Weder Regierung noch Grosse und Kleine Kammer wollen dies. Arbeitszeit-Regelungen sollen Sache der Sozialpartner sein: Der Gewerkschaften und der Arbeitgeber.

Heute steht die Initiative quer in der konjunkturellen Landschaft. Die Arbeitslosigkeit liegt unter 2%, die Regierung stockt die Kontingente für ausländische Arbeitskräfte auf, Stelleninserate füllen Zeitungsseite um Zeitungsseite.

Doch Arbeitszeit-Verkürzungen seien immer sinnvoll, ist Toni Holenweger, Arbeitszeit-Experte der Gruppe Corso, überzeugt: «Arbeitszeit-Verkürzung ist ein Mittel die Produktivität und Effizienz der Arbeit zu fördern.»

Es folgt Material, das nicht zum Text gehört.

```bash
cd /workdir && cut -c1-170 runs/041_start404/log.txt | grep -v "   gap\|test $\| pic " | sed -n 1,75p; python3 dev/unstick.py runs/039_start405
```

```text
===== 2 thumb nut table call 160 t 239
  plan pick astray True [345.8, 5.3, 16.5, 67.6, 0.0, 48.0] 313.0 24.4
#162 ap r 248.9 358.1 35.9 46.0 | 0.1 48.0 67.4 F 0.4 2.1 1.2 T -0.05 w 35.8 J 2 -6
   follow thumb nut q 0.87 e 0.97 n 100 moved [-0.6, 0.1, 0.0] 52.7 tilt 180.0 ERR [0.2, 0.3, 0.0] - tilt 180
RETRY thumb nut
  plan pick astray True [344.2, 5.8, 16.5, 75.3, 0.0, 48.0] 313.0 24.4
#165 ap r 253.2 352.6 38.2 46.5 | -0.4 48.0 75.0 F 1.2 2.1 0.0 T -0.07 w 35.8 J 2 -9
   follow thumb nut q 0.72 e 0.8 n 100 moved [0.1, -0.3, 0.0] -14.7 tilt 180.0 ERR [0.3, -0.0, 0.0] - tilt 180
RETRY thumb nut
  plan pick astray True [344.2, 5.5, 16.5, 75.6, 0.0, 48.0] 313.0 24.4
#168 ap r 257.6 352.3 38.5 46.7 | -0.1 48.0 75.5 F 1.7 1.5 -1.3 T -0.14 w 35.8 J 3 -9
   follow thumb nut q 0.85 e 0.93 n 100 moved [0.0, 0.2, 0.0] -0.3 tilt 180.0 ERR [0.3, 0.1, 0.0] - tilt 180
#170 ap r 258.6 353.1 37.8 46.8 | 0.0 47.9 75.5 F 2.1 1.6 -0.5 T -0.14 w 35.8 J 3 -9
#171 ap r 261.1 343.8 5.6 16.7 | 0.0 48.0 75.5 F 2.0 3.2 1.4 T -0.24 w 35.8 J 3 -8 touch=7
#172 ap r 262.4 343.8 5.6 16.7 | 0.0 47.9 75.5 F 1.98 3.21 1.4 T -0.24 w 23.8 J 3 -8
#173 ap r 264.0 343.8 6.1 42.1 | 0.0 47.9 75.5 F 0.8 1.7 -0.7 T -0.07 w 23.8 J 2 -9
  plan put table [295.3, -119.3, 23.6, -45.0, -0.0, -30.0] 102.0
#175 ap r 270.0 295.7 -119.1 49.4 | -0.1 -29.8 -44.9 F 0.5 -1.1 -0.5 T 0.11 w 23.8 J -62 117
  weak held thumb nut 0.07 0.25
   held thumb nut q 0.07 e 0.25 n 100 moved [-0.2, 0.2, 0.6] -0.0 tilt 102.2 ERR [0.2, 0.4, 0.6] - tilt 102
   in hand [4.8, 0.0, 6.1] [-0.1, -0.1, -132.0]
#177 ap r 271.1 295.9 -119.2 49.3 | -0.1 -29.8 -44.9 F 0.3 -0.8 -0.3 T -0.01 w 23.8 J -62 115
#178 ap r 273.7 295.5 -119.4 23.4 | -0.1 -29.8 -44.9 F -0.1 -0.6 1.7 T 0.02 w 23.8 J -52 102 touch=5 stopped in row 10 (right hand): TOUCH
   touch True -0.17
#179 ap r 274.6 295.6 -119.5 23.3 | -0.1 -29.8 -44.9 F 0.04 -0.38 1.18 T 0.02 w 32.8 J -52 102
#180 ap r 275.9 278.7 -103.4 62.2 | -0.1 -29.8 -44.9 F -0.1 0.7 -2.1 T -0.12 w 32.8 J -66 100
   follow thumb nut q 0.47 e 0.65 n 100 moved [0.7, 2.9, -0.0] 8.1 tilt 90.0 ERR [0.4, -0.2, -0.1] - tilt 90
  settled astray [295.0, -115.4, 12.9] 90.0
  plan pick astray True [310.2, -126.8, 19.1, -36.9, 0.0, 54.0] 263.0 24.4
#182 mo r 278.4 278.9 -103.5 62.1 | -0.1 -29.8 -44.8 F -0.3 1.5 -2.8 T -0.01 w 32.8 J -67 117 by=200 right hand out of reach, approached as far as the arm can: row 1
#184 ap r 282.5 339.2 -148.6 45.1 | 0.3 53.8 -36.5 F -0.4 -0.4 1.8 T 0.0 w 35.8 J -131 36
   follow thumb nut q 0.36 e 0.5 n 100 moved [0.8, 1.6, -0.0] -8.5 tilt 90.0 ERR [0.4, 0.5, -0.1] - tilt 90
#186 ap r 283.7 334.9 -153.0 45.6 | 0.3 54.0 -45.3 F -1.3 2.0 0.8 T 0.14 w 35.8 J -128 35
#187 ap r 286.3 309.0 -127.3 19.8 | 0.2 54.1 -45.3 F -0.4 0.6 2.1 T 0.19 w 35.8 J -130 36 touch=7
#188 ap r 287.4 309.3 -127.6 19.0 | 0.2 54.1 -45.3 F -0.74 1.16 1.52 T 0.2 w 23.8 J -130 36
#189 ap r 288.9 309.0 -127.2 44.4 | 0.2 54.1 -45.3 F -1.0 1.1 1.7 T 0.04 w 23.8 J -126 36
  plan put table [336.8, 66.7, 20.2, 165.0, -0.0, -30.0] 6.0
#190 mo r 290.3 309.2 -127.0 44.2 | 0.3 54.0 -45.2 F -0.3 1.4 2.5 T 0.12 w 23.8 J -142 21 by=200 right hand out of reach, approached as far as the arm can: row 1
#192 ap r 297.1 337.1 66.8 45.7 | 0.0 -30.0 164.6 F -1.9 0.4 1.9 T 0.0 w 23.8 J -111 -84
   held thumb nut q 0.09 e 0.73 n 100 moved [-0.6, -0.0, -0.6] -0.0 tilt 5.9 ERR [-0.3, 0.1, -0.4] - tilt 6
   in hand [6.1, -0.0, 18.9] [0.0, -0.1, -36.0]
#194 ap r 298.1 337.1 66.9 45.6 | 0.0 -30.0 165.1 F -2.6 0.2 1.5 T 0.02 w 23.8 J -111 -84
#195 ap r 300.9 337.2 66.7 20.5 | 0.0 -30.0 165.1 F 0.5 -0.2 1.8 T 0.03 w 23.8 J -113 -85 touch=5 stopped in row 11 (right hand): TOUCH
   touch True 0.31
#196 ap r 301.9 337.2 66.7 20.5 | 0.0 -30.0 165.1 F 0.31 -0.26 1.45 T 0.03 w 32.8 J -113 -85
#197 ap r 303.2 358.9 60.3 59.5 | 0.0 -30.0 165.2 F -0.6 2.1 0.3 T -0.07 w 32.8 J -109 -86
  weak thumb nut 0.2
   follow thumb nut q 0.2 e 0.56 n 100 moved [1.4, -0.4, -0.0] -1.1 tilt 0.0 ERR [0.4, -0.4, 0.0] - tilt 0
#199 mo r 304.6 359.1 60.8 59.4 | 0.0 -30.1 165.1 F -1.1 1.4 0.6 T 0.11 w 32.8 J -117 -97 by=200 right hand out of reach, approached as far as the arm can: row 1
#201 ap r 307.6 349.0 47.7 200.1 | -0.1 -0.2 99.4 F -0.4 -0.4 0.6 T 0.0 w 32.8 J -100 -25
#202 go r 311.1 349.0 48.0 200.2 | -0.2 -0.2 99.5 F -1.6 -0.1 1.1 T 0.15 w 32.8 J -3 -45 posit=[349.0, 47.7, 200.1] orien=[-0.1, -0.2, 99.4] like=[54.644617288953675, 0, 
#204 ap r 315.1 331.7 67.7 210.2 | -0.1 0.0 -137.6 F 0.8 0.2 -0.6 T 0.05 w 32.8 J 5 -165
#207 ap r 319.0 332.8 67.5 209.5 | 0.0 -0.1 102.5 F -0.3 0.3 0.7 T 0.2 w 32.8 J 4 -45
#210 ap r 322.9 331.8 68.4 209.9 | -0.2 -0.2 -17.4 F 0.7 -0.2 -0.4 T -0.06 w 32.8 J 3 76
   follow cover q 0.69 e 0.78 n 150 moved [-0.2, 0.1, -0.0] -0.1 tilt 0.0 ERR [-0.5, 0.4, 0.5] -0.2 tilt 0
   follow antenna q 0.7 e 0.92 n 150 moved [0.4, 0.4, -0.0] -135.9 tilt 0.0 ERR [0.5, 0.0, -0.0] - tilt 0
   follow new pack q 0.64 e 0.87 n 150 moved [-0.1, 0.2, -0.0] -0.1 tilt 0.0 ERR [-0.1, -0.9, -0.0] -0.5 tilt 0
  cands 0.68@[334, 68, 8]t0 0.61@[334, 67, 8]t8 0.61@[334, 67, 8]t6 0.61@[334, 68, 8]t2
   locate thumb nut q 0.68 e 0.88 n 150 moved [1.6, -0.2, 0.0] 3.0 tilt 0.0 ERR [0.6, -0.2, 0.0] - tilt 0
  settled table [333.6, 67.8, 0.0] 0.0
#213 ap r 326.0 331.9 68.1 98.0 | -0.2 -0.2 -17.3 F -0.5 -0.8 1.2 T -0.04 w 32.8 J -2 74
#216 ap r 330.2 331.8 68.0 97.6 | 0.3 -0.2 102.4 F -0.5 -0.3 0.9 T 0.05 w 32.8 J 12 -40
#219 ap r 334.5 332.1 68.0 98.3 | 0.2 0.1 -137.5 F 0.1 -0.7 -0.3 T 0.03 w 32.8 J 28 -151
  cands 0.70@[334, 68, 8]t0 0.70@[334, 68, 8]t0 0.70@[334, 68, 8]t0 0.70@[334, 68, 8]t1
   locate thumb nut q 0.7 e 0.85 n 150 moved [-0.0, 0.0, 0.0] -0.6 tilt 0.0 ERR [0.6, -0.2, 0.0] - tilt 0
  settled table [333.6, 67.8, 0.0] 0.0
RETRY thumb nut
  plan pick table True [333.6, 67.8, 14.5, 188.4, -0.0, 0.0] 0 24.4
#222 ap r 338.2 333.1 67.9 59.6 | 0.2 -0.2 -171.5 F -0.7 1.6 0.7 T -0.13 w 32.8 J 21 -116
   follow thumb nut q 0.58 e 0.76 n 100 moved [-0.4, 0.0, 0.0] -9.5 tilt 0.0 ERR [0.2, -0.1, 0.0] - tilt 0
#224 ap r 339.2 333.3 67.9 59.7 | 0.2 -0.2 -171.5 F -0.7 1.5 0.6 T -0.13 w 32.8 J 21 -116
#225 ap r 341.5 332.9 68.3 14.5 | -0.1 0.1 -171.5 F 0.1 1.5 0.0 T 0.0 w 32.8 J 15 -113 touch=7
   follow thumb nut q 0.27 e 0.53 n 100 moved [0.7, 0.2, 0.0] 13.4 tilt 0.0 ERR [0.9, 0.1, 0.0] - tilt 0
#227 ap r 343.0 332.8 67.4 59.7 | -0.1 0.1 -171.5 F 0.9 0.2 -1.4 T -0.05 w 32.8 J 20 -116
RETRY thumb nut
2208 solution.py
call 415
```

42 Stunden arbeiten Vollzeitbeschäftigte durchschnittlich in der Schweiz. Nur gerade die Briten und Britinnen schuften laut Statistiken mehr: 44 Stunden die Woche, jedoch gilt bei ihnen der Arbeitsweg als Arbeitszeit.

In der Europäischen Union wird durchschnittlich 40,4 Stunden gearbeitet. Am meisten Freizeit haben die Arbeitnehmerinnen und Arbeitnehmer in Italien (38,5 Std./Woche), Belgien (38,6) und Dänemark (38,7). Am anderen Ende der Statistik finden sich Portugal und Spanien mit 40,9, resp. 40,6 Stunden pro Woche.

Die längste Zeit im Arbeitskittel verbringen Arbeitnehmende in Asien: Hongkong führt in der Statistik vor Taiwan. Die USA findet sich im internationalen Vergleich auf Platz 21, die Schweiz auf Rang 28. In den USA ist die Arbeitszeit in den letzten Jahren, vor allem im Dienstleistungssektor, angestiegen.

Frankreich reisst gegen unten aus. Zum Millenniums-Wechsel hat unser Nachbar die Arbeitszeiten auf 35 Stunden pro Woche gekürzt. Laut einer Meinungsumfrage in einer französischen Wochenzeitschrift begrüssen fast zwei Drittel der Betroffenen die Arbeitszeit-Verkürzung bei gleichbleibendem Lohn. Positiv habe sie sich auf die Arbeits-Organisation und das Teamwork ausgewirkt. Profitieren täten vor allem die Kinder, aber auch der Sport, die Kultur oder einfach das savoir-vivre. Viele klagen jedoch auch über eine höhere Arbeitslast.

Primär gehe es bei Arbeitszeit-Verkürzungen um Produktivitäts-Steigerung, ist Toni Holenweger überzeugt. Das Argument der Lebensqualität stehe hinten an. Oft gehe die Verkürzung einher mit einer Intensivierung der Arbeit, heisst: Das Volumen bleibt, die Zeit verändert sich. Deshalb müssten sich, so Holenweger, die Gewerkschaften bei Diskussionen um Arbeitszeit-Verkürzungen auch über deren Form Gedanken machen.

In der Schweiz geht der Trend in Richtung viel arbeiten: Zusätzlich zu den 42 Stunden Arbeit pro Woche leisten schweizerische Arbeitnehmende Millionen von Überstunden – im Umfang von 82’000 Vollzeitstellen.

Die Initiative des Gewerkschaftsbundes ist nicht die erste dieser Art. Das Schweizer Volk hat bereits drei Begehren abgelehnt, die ihm kürzere Arbeitszeiten beschert hätten.